Much of the 2008 bailout rescued the wealthy and the banks. This one should focus on ordinary people.
Treasury Secretary Steven Mnuchin has asked for a return of the powers utilized by his predecessor Hank Paulson, and Ben Bernanke, chairman of the Federal Reserve, during the crash of 2008.
It is clear that this is a crisis moment for the economy. It is obvious that things must be done.
However, before we let Mnuchin, former Goldman Sachs partner and investment banker, leap into the past to protect the future, we should take a look at what really happened in 2008.
That year’s crash — caused by the greed of Goldman Sachs and other investment banks eager to cash in on subprime mortgages — was terrifying. On September 18, Paulson and Bernanke met with congressional leaders to convince them that emergency powers and emergency money were necessary.
Bernanke had made an academic name for himself as an expert on the Great Depression, and he made explicit connections between the 2008 crisis and the Crash of 1929:
The kind of financial collapse that we’re now on the brink of is always followed by a deep, long recession. … If we aren’t able to head this off, the next generation of economists will be writing not about the thirties but about this. … You could see a twenty-percent decline in the stock market, unemployment at 9 to 10 percent, the failure of GM, certainly, and other large corporate failures. It would be very bad.
Paulson said, “Unless you act, the financial system of this country and the world will melt down in a matter of days.”
Then Bernanke added, “If we don’t do this tomorrow, we won’t have an economy on Monday.”
Congress and President George W. Bush were convinced. They gave the authorization to provide Paulson and Bernanke with virtually unlimited money and unlimited power.
They used the money and they used the power. They saved the banks. They saved the top executives at those banks. They even saved the bonuses of the people who’d led the economy over the cliff.
As for the rest, the outcome was worse than Bernanke’s most dire predictions. Instead of a mere 20 percent decline, stocks fell about 40 percent between September of 2008 and March of 2009. Measured from the market’s peak in September, 2007, the fall was more than 50 percent.

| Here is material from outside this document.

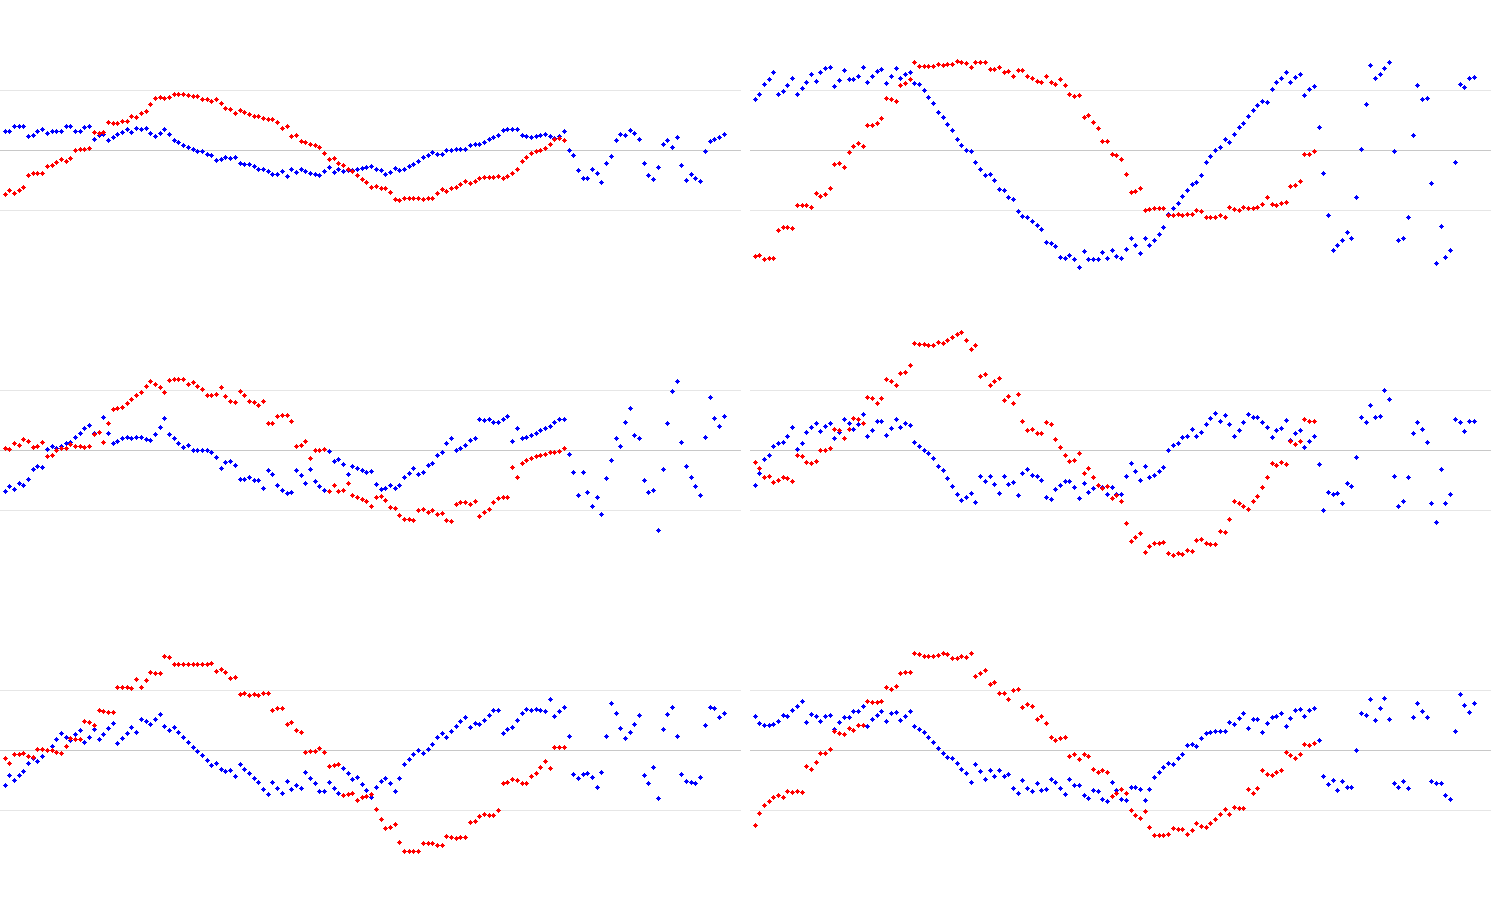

Unemployment hit the high end of his estimate, at 10 percent. For African Americans, Latin Americans, men, and residents of the hardest-hit states, such as Nevada and California, employment fell faster than in previous recessions and unemployment lingered longer. (In the great games of politics and blame, there are constant claims that any unemployment number is not “real.” To compare apples to apples, I’m using the standard headline numbers, unless otherwise noted.)
Yes, General Motors failed, as did Chrysler. Approximately 170,000 small businesses went under from 2008 to 2010. The shock waves spread through Europe.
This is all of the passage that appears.